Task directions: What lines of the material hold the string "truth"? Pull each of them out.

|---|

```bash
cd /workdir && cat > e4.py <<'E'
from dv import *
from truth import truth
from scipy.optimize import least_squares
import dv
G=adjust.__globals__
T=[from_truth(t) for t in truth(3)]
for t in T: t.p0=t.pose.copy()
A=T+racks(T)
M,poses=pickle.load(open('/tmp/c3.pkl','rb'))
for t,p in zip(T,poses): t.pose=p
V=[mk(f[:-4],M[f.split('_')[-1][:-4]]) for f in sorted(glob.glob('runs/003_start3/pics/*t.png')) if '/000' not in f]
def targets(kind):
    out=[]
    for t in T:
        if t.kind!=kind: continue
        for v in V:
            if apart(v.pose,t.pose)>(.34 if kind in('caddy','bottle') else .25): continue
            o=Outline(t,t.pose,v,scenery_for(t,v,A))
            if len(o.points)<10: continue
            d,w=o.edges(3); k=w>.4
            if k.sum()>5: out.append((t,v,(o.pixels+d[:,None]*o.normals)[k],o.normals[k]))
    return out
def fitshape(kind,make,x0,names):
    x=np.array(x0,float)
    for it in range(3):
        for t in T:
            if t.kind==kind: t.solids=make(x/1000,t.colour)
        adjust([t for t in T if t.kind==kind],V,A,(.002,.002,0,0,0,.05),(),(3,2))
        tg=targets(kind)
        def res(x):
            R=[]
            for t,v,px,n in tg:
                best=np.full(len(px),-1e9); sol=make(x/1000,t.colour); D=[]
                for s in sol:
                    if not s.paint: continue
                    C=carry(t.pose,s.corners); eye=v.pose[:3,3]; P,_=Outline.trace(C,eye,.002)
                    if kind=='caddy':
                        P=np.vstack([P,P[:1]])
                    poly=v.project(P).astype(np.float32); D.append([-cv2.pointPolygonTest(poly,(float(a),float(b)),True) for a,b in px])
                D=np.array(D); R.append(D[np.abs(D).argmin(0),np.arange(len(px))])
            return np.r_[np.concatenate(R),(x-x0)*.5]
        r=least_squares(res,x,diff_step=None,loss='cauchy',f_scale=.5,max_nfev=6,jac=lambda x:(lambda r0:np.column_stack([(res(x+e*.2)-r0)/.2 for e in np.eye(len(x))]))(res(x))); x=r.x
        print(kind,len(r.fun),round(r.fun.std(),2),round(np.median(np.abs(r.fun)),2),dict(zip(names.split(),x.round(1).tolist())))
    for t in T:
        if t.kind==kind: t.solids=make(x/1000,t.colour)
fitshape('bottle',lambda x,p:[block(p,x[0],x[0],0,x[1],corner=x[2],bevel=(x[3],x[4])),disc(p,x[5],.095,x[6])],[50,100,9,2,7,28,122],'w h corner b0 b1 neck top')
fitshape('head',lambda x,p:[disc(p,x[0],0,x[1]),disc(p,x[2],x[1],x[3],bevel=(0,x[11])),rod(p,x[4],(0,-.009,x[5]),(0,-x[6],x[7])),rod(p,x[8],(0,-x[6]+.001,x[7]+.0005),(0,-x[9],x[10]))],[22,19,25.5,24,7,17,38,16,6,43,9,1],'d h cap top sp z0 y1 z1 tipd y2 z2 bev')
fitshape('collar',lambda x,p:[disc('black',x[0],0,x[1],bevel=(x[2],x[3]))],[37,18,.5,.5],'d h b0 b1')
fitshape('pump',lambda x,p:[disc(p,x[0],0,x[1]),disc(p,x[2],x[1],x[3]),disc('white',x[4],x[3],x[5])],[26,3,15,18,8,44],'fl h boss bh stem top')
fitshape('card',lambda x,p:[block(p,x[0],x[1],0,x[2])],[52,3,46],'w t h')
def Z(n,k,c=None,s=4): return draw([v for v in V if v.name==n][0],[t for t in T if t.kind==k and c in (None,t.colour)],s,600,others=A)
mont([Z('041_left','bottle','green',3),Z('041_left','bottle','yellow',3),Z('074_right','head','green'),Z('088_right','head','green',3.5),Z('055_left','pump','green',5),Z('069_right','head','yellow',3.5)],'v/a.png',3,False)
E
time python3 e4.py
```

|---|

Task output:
from truth import truth
T=[from_truth(t) for t in truth(3)]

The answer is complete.